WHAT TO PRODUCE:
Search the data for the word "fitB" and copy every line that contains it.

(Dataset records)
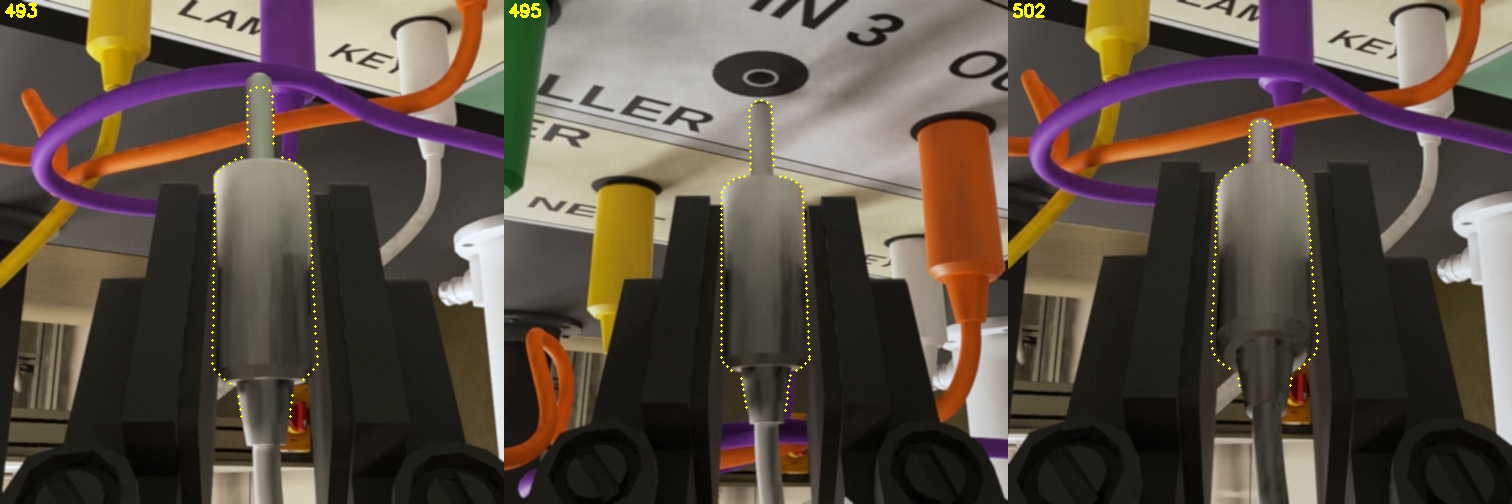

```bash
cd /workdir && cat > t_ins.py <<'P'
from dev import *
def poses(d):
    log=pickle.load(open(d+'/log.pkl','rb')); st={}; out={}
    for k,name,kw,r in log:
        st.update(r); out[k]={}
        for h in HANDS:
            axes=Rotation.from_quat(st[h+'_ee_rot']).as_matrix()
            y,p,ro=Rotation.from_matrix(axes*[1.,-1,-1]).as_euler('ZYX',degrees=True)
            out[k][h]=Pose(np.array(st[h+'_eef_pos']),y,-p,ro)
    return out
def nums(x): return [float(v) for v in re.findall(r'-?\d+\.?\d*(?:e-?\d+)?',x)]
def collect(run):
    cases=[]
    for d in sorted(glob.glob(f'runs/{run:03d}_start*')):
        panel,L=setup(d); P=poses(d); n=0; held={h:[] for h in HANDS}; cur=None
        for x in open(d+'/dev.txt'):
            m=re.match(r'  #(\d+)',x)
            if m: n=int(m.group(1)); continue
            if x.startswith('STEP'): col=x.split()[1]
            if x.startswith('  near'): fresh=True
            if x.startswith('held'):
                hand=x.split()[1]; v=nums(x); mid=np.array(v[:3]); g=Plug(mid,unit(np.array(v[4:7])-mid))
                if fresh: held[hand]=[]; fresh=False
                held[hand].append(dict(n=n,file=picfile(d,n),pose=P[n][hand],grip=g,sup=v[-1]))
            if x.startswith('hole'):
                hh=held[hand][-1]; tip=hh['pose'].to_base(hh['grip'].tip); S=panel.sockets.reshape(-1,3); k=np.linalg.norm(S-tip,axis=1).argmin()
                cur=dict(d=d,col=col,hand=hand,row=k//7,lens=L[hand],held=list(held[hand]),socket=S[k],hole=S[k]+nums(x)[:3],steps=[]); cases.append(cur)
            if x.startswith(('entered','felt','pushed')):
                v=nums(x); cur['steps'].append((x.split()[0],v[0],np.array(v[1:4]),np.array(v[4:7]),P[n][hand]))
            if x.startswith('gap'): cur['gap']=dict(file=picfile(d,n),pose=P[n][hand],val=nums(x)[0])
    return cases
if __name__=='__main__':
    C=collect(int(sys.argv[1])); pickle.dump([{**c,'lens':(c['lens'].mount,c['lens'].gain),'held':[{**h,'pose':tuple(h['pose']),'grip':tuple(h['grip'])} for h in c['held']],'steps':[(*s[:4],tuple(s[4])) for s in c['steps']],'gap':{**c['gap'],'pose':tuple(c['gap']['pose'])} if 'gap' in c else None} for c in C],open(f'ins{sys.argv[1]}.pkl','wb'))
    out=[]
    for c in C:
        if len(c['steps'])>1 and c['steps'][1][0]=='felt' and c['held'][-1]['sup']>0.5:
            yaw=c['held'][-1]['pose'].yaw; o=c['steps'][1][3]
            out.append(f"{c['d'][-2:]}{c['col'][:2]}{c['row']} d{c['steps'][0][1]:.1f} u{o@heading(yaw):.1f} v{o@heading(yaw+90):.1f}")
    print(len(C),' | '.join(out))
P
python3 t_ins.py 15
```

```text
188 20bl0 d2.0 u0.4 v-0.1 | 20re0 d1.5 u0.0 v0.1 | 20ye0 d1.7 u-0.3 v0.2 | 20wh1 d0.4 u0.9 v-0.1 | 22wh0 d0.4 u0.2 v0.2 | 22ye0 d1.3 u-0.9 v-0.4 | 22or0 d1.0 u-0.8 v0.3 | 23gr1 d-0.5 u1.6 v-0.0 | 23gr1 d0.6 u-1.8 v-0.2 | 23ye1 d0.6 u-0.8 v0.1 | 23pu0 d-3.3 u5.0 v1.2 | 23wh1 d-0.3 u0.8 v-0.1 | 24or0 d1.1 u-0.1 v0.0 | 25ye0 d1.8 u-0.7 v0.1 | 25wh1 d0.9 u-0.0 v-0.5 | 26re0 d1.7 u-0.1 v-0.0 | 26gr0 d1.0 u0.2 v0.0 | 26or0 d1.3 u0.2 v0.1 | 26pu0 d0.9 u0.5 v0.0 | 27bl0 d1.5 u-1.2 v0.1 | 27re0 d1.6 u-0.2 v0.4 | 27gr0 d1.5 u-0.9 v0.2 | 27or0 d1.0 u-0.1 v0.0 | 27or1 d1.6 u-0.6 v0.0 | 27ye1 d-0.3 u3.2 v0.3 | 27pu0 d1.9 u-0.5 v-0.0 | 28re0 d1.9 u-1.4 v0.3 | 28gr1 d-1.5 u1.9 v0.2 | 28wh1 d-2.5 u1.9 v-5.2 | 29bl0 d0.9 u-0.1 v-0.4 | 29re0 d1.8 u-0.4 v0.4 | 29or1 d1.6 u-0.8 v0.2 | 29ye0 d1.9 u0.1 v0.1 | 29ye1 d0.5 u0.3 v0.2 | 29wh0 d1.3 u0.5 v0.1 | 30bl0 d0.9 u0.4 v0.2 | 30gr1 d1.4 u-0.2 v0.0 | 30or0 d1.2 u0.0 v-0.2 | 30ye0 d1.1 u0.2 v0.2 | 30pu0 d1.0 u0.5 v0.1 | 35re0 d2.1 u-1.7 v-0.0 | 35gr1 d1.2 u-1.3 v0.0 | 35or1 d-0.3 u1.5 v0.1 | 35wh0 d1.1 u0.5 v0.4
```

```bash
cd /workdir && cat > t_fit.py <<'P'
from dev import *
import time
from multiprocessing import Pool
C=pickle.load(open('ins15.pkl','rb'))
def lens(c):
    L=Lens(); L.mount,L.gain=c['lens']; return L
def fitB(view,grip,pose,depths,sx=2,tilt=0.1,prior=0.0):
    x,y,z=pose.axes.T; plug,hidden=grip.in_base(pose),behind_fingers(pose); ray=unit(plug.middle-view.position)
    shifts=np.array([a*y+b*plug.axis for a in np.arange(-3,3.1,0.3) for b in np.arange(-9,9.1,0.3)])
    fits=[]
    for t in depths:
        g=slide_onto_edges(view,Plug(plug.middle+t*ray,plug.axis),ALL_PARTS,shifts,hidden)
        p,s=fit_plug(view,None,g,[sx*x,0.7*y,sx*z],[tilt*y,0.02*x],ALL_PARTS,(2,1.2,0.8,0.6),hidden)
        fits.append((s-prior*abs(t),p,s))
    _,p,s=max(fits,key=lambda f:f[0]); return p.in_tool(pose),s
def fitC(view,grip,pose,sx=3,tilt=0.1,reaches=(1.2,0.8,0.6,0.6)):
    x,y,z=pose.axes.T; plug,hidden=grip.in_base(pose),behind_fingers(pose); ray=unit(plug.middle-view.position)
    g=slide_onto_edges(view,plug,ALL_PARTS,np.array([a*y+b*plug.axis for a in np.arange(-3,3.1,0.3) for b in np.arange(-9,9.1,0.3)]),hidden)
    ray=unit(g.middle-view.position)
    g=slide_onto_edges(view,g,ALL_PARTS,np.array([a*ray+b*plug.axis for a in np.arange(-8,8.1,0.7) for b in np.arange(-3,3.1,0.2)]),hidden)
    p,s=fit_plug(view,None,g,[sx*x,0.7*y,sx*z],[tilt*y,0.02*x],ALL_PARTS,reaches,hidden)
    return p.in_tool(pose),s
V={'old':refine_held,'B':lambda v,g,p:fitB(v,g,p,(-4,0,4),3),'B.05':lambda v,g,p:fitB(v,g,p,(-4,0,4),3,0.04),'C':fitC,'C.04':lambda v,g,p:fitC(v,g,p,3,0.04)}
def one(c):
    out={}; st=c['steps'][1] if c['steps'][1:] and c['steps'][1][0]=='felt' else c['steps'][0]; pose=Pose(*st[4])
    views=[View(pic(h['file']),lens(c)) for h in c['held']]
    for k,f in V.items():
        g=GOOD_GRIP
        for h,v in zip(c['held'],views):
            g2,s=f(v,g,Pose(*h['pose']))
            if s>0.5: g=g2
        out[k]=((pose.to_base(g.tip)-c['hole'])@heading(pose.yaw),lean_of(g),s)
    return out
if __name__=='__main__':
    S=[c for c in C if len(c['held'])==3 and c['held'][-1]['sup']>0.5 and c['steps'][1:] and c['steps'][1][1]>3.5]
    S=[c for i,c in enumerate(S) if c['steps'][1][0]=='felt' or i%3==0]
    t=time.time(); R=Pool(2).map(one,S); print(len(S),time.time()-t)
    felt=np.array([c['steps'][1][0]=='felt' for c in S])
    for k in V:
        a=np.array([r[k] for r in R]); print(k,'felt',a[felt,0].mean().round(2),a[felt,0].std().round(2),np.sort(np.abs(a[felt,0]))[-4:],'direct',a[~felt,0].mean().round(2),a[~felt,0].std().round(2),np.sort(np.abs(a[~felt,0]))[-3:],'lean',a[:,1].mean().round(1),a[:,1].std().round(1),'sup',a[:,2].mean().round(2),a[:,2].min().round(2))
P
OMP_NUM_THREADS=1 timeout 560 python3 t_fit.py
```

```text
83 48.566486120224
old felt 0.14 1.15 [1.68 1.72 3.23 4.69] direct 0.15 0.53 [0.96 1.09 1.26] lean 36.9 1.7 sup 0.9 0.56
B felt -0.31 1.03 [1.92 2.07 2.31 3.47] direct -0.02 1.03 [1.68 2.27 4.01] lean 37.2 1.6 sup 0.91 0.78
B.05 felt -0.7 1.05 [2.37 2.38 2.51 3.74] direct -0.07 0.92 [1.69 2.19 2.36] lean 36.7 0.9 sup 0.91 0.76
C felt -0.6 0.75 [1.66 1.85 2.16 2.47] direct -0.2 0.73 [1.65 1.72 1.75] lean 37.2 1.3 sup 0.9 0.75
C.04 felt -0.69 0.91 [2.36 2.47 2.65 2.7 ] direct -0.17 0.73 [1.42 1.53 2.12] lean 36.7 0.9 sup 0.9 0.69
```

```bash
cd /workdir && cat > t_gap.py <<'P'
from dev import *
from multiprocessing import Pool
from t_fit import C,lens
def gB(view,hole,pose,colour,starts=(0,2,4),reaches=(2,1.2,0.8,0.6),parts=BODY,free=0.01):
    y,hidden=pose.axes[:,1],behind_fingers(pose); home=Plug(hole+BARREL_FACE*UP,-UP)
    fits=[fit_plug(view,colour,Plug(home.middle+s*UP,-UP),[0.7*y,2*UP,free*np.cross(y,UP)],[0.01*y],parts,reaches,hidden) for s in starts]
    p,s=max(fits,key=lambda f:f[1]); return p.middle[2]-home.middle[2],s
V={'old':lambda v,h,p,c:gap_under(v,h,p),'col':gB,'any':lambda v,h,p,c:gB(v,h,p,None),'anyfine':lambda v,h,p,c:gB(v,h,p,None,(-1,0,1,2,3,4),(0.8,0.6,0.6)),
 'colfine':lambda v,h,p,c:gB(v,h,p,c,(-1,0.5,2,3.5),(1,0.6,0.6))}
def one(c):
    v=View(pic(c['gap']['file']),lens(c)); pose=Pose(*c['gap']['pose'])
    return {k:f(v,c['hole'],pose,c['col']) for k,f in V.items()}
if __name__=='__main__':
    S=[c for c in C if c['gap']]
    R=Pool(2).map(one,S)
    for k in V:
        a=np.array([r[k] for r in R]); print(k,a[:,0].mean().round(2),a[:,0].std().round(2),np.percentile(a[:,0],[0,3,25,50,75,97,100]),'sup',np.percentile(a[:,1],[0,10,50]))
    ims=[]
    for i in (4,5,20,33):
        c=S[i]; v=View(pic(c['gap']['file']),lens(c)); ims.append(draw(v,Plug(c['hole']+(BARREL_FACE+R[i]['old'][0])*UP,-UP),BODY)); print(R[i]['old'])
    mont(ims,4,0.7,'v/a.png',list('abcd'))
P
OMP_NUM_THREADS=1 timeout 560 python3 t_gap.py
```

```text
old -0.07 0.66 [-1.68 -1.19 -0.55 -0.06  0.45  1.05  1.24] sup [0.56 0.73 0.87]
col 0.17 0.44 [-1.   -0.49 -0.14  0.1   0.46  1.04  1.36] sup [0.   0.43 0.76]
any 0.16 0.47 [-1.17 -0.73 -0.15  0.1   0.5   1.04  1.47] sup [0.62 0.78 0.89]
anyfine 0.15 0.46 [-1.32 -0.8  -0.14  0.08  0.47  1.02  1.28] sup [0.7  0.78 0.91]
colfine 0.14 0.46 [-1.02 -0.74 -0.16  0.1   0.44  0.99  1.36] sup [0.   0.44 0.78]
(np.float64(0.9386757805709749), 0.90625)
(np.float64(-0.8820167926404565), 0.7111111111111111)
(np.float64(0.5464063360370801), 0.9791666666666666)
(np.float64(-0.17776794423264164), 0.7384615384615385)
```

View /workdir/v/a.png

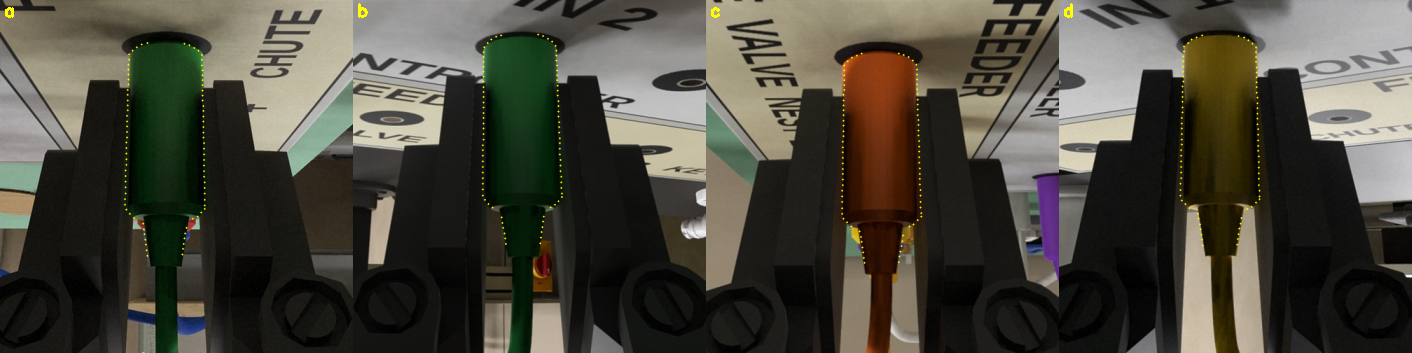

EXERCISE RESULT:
def fitB(view,grip,pose,depths,sx=2,tilt=0.1,prior=0.0):
V={'old':refine_held,'B':lambda v,g,p:fitB(v,g,p,(-4,0,4),3),'B.05':lambda v,g,p:fitB(v,g,p,(-4,0,4),3,0.04),'C':fitC,'C.04':lambda v,g,p:fitC(v,g,p,3,0.04)}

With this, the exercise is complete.